Article 56 relating to certain franchise tax exemptions, would result in a net revenue loss of $2.42 million in General Revenue Related Funds in the 2012-13 biennium.
 
Article 62 relating to data collection from unclaimed property searches would result in a General Revenue savings of $400,000 in the 2012-13 biennium.
 
Article 64 would limit AP/IB exam fee subsidies to students who are educationally disadvantaged as defined in Section 5.001(4), Education Code, which would save an estimated $6.1 million in General Revenue Funds for fiscal year 2012 and $6.2 million in General Revenue Funds for fiscal year 2013, increasing to $6.5 million by fiscal year 2016. This estimate is based on current appropriations of $8.4 million for exam fee subsidies and assumes a 4 percent increase in the total number of AP/IB exams taken and a 9 percent increase in the number of AP/IB exams taken by low income students that would be eligible for a subsidy each school year.
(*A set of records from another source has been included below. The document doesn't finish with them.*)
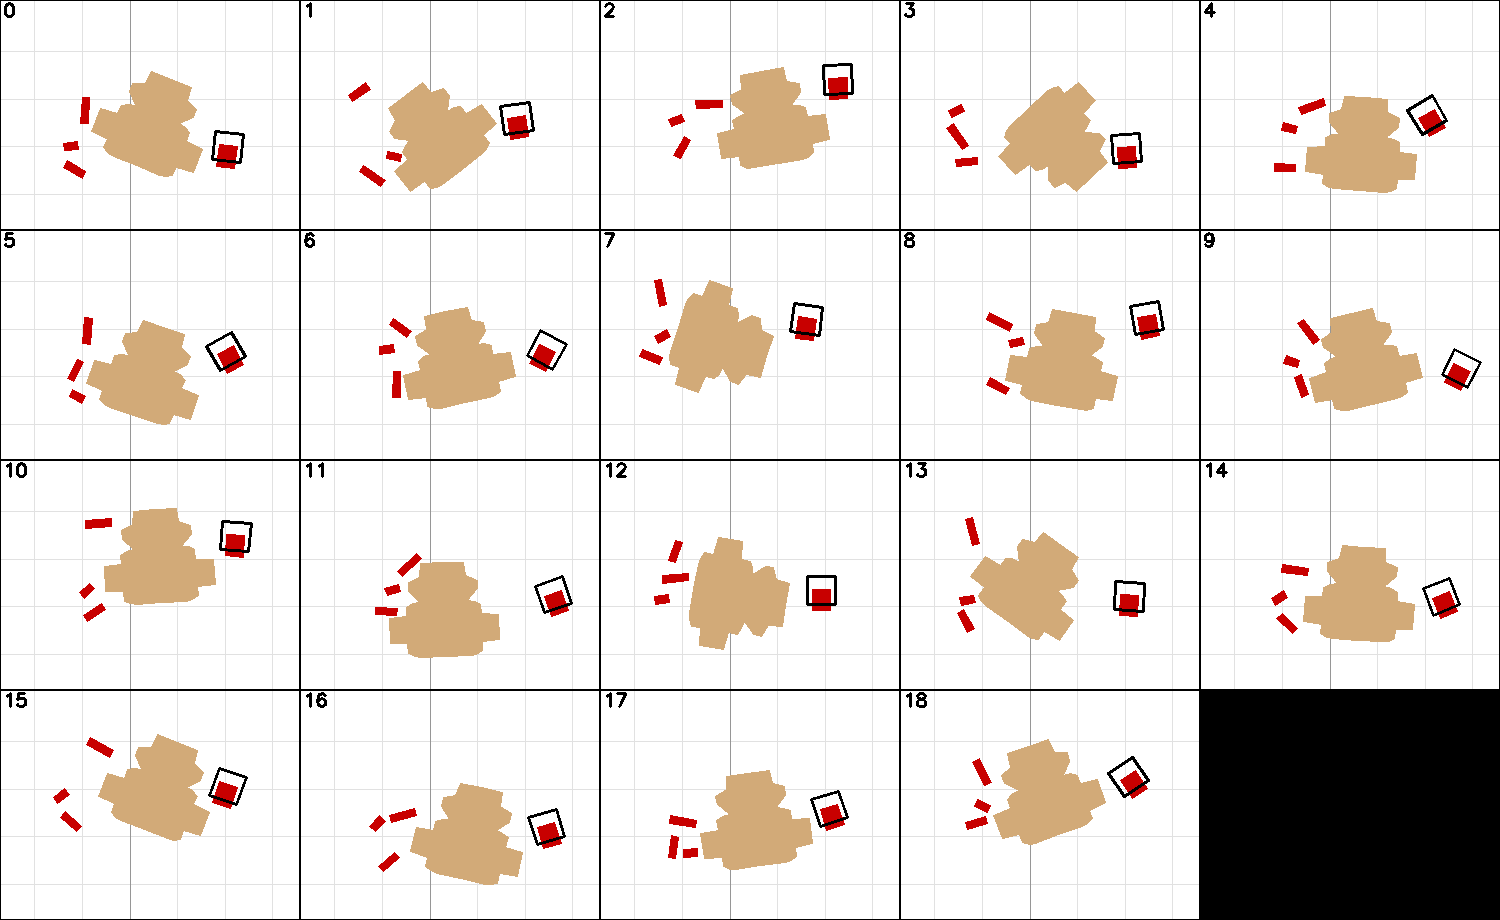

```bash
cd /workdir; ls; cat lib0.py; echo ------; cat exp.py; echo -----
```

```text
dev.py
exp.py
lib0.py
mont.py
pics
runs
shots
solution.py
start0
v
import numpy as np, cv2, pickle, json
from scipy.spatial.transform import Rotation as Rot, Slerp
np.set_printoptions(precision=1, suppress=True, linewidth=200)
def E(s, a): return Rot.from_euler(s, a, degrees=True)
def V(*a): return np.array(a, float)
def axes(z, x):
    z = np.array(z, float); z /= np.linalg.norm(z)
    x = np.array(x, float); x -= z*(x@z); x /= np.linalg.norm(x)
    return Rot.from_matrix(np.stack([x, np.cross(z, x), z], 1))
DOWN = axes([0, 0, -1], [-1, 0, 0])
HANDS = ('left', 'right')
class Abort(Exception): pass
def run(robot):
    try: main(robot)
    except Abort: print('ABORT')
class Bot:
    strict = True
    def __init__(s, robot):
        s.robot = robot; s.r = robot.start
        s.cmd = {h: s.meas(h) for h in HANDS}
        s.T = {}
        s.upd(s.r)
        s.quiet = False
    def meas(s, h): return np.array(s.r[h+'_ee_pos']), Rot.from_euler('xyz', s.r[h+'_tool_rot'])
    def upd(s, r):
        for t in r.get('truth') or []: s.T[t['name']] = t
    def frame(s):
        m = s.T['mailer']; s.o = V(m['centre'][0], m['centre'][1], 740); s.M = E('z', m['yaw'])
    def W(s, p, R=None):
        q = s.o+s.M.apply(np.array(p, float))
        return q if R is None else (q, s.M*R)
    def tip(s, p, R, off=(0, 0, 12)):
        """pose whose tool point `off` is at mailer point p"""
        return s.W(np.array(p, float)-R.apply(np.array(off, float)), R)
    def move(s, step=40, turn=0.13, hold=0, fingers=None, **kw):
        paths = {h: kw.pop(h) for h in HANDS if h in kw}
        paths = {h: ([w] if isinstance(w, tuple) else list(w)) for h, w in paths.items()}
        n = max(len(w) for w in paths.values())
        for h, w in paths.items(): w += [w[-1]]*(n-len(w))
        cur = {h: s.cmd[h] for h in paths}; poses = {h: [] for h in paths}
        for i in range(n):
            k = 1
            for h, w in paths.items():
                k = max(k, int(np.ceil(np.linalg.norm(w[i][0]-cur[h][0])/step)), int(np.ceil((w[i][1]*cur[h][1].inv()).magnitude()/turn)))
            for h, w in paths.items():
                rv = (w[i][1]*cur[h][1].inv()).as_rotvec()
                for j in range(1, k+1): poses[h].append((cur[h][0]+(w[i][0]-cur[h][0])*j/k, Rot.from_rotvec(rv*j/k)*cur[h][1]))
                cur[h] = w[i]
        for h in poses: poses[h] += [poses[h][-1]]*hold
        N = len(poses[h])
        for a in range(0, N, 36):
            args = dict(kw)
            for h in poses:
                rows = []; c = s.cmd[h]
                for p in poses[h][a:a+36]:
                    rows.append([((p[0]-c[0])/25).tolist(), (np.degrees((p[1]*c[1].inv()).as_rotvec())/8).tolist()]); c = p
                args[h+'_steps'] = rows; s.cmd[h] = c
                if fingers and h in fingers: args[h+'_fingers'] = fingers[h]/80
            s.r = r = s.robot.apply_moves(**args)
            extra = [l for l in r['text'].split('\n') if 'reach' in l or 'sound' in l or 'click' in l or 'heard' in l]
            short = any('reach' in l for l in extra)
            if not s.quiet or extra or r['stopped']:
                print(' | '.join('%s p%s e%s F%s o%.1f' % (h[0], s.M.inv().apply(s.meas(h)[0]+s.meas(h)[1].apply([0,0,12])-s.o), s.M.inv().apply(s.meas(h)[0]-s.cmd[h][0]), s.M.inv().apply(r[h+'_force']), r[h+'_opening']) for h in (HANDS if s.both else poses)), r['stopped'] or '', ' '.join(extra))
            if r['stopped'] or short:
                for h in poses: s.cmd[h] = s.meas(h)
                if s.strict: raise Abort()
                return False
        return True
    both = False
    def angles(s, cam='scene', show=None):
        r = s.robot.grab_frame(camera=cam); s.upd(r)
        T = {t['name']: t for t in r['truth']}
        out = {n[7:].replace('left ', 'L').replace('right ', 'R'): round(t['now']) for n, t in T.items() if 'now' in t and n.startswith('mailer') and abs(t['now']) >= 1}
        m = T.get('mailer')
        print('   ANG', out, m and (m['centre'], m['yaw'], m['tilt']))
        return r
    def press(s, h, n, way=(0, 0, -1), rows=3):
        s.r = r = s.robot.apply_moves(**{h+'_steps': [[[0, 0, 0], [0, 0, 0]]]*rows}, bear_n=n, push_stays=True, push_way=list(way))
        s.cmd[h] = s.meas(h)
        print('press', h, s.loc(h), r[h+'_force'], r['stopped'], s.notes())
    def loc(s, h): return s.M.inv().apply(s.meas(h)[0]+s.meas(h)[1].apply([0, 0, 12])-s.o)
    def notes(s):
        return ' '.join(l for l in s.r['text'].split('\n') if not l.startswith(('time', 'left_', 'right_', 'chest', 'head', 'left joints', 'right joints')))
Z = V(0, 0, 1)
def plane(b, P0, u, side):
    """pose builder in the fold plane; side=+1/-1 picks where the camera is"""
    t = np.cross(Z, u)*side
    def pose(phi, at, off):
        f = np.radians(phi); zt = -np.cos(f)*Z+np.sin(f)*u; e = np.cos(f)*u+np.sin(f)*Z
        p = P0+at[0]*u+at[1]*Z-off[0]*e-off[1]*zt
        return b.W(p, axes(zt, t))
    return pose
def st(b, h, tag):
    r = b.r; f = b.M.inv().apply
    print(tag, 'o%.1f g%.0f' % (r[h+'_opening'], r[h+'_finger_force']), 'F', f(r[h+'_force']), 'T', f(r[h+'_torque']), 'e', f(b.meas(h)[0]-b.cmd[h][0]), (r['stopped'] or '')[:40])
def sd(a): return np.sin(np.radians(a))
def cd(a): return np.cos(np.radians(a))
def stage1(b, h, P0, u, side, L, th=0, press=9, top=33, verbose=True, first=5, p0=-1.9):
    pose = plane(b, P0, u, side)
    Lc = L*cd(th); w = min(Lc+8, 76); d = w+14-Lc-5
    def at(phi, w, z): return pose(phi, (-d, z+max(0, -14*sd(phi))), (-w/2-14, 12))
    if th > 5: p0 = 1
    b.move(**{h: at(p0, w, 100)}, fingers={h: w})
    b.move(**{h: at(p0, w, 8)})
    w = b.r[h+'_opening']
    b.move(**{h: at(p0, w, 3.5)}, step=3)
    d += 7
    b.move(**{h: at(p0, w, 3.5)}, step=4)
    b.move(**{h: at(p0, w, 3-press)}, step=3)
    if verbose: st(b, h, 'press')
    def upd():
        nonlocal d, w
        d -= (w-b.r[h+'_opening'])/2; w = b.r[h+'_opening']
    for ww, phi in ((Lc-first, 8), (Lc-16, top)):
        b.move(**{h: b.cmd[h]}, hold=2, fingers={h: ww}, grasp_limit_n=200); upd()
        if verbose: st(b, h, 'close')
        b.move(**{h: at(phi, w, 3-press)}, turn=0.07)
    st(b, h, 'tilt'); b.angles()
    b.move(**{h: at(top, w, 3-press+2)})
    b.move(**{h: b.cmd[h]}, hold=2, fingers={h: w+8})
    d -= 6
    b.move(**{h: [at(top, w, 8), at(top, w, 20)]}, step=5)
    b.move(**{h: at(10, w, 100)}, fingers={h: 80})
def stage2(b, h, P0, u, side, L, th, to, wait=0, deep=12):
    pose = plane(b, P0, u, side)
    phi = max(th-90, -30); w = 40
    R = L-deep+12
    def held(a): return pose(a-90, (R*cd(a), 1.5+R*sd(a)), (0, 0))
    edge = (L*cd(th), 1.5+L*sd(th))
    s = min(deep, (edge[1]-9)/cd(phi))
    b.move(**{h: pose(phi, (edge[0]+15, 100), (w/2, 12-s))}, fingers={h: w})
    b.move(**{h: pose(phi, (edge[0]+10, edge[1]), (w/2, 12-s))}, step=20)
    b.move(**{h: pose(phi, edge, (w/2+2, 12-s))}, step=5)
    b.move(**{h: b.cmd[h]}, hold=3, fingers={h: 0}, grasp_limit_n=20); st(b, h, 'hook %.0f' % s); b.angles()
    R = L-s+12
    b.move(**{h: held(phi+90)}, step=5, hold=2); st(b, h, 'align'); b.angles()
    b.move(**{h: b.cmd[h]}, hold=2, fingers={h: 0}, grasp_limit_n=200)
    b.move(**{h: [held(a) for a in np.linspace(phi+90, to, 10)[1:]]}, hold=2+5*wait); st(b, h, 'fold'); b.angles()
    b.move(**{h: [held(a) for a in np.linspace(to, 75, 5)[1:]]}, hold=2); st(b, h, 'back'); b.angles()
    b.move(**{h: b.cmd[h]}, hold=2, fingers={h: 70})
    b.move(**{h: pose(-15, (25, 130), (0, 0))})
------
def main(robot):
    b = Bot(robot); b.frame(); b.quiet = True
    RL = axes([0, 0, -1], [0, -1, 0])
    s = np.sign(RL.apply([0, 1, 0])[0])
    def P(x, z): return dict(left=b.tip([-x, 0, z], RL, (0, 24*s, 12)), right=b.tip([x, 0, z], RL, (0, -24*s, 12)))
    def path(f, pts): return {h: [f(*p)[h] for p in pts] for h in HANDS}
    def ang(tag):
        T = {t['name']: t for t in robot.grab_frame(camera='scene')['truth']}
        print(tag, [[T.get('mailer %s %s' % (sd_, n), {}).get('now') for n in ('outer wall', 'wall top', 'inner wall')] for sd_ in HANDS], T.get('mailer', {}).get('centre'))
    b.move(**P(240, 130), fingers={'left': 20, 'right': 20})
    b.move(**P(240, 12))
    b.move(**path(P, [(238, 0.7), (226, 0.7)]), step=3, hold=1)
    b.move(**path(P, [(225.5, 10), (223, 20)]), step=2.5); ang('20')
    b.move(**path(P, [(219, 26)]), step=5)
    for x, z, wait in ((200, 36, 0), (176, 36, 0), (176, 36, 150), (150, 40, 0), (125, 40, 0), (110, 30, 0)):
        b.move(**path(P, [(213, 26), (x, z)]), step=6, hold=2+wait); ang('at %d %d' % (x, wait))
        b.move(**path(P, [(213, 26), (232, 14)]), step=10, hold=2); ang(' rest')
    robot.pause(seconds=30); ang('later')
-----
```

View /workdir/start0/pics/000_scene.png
Projected increases are based on historical data and growth in participation provided by TEA. The savings from the provision are assumed in CSHB 1.
 
Article 65 limiting eligibility for Educational Aide tuition exemptions to persons seeking certification in teacher shortage areas is estimated to reduce state costs for this program by $7.5 million in General Revenue related funds for the 2012-13 biennium. The savings from the provision are assumed in CSHB 1.
 
Article 67 relating to the franchise tax and classification of entities as retail would result in a revenue loss of $200,000 in the 2012-13 biennium.
 
Regarding article 73, according to data from the Texas Education Agency, districts affected by the bill would see the amount they owe the state, under the current school finance provisions of Chapter 41 and Chapter 42 of the Texas Education Code, decrease by an estimated $11,750,000, entailing a non-time state cost to the Foundation School Program compared to current law of a like amount.
 
Regarding article 75, a model of the bill’s changes to the calculation of Foundation School Program (FSP) formulas indicates that savings of approximately $2.0 billion each year would be achieved in the 2012-13 biennium.  In fiscal year 2012 the $2.0 billion in reduction would be achieved through a proportional reduction to the FSP regular program.  In fiscal year 2013 the reduction is achieved through a reduction to the regular program (75% of the reduction) and through a reduction to target revenue (25% of the reduction).   In fiscal year 2014 and beyond those amounts are determined by in the General Appropriations Act.

Local Government Impact

School districts would experience significant loss of revenue under the article 75's provisions.  In total, revenues available to school districts would decline by approximately $2.0 billion per year relative to current law in fiscal year 2012 and fiscal year 2013.  Reductions in revenue would vary among districts depending on specific local circumstances.